Animal diseases increasingly plague the oceans

Feb 20, 2012 by Deborah Jones
A harp seal pup lies on an ice floe in the Gulf of Saint Lawrence in Charlottetown, Canada, March 2008. Around the world seals, otters and other species are increasingly infected by parasites and other diseases long common in goats, cows, cats and dogs, marine mammal experts told a major science conference.

When dead sea mammals started washing ashore on Canada's west coast in greater numbers, marine biologist Andrew Trites was distressed to find that domestic animal diseases were killing them.

Around the world, seals, otters and other species are increasingly infected by parasites and other diseases long common in goats, cows, cats and dogs, marine mammal experts told a major science conference.

The diseases also increasingly threaten people who use the oceans for recreation, work or a source of seafood, scientists told reporters at the annual meeting of the American Association for the Advancement of Science, held this year in this western Canadian city.

The symposium "Swimming in Sick Seas" was one of many sessions at the meeting that drew a bleak picture of the state of the world's oceans, which are increasingly acidic, warming in some areas and being inundated with melting ice or other climate change effects.

"There are dramatic shifts in the ocean ecosystem," said Jason Hall-Spencer of Britain's University of Plymouth, citing his research in Italy, Baha California and Papua New Guinea that is "all showing the same thing" -- with an increase in carbon dioxide, "you get a 30 percent drop in microbes, plants and animals" in the oceans.

Gretchen Hofmann of the University of California at Santa Barbara said increasing ocean acidity, caused by CO2 from fossil-fuel burning, is killing shellfish young -- called spat -- worldwide.

In the Pacific Northwest of Canada and the United States, the failure of spat hatcheries threaten a commercial industry worth more than $200 million, said Hofmann.

Lisa Levin of the Scripps Institution of Oceanography in La Jolla, California, said warming of the water reduces how much oxygen it can hold, newly threatening deep-sea creatures that have survived for millennium under stable conditions.

"We've seen less than five percent of (animals) on the deep sea floor, and if we're wiping them out we'll never see them," Levin told the conference.

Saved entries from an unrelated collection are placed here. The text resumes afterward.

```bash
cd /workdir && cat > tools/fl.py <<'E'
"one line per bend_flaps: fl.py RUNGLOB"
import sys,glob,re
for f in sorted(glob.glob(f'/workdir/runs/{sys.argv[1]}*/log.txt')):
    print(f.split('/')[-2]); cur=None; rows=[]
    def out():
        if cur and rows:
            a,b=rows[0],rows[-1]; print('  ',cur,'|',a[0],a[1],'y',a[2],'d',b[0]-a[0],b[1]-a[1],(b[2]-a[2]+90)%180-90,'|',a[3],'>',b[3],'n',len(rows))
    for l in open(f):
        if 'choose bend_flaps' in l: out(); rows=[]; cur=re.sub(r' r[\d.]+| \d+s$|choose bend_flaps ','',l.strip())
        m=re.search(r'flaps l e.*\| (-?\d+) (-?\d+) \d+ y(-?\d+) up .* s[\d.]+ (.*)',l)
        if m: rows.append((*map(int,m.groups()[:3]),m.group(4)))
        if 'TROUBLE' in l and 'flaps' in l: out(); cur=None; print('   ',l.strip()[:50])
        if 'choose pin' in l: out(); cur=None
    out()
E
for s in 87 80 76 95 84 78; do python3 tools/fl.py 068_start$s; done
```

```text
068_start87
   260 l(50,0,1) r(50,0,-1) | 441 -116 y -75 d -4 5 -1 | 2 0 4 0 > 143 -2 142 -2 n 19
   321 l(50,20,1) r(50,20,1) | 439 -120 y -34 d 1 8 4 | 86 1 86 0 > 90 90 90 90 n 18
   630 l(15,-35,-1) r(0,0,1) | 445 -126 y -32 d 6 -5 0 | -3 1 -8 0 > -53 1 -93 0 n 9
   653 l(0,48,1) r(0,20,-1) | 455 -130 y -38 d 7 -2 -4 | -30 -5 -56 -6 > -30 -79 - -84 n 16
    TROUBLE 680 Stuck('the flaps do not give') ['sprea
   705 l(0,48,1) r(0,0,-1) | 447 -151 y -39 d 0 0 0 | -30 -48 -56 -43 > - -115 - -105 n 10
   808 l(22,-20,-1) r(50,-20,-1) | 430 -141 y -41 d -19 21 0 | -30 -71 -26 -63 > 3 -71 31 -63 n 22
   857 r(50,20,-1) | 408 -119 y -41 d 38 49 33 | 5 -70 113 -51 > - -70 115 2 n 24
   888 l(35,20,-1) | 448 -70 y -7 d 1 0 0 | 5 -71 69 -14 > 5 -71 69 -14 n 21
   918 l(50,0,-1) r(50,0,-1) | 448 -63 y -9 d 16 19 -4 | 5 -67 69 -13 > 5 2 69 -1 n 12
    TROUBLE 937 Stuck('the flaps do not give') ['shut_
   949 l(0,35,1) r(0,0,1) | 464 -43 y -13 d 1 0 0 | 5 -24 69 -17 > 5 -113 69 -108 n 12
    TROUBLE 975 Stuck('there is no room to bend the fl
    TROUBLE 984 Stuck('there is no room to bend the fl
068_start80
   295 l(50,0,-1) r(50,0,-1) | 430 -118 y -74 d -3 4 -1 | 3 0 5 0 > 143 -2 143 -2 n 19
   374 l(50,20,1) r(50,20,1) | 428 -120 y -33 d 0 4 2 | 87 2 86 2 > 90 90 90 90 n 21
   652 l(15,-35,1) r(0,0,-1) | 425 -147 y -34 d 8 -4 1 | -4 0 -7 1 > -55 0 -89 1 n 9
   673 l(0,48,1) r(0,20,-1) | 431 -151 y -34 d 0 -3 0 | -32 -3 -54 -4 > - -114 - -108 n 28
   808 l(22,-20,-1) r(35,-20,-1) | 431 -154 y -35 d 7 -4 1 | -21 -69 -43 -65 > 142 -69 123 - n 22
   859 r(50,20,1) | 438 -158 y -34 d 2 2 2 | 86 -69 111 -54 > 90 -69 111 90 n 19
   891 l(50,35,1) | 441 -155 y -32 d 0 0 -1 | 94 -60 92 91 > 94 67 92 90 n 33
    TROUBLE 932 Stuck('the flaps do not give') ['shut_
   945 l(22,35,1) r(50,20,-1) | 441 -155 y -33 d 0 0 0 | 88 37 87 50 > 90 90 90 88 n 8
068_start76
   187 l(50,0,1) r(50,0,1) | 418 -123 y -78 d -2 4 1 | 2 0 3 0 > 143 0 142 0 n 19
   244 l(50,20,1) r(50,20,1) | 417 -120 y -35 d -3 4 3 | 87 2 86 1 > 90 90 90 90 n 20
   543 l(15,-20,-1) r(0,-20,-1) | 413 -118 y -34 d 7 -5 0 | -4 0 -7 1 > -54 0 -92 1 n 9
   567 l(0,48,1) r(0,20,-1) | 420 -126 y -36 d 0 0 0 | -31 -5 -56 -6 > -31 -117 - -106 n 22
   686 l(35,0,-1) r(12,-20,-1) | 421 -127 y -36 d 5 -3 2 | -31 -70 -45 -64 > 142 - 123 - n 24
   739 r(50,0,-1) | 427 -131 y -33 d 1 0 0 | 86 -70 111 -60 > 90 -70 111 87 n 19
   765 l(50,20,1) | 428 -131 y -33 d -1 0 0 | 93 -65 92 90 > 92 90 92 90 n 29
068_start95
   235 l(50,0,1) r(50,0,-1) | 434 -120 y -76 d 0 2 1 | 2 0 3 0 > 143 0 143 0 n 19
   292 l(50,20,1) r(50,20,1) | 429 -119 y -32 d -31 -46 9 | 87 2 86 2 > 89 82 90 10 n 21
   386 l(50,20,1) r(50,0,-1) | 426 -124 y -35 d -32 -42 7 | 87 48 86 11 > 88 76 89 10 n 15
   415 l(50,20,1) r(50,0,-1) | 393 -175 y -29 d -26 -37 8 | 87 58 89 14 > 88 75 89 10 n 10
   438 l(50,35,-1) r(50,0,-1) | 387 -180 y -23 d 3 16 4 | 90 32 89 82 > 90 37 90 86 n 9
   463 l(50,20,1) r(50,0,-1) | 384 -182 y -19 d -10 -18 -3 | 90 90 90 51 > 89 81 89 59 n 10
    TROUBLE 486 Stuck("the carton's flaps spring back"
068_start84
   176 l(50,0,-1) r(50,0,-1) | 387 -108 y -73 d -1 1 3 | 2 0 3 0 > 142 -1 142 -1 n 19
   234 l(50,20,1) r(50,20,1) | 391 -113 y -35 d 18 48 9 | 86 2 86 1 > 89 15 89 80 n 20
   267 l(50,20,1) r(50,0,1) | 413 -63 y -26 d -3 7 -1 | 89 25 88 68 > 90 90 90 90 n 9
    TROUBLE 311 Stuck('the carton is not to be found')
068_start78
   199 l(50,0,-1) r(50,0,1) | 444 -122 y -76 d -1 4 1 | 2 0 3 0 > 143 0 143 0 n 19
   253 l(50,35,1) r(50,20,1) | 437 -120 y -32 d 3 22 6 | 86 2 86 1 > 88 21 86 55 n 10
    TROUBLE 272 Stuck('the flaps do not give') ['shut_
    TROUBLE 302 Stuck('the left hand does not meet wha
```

"There are undoubtedly organisms down there that can be very beneficial to us, that we have yet to find."

According to Trite, director of the Marine Mammal Research Unit at the Fisheries Centre at University of British Columbia, the bodies washing ashore are a grim signal.

"I see the dead mammals coming ashore as canaries in a coal mine," said Trite."

Parasites, funguses, viruses and bacteria are increasingly passed from land to sea animals because human settlements on coastlines changes water patterns through paving, filling of wetlands that are natural filters, and intensive agriculture run-off, said scientists.

Toxoplasma gondii (sometimes called kitty litter disease), round-worm, single-celled parasites that cause brain swelling and disease that cause cows to abort their fetuses add to the challenges marine animals face from human pollution, Trite said.

Diseases from large agriculture operations "can cause abortion storms" in sea animals, said Michael Grigg, a US expert in parasites with the National Institutes of Health in Bethesda, Maryland.

Grigg said a virulent new Type X strain in California "is now spreading across the US" and samples have found it in South America and Asia. Grigg noted common strains of Toxoplasma gondii are already common in people, infecting as many as 25 per cent of North Americans and 50 to 70 per cent of adult Europeans.

Changes in disease and frequency in sea animals "could have unrecognized impacts on humans as well," said Melissa Miller, a veterinarian in California. "We live in the same areas, and harvest and eat many of the same foods."

The panel said increased surveillance was required to monitor the health implications for humans of parasites and pathogens spreading from land to the marine mammals.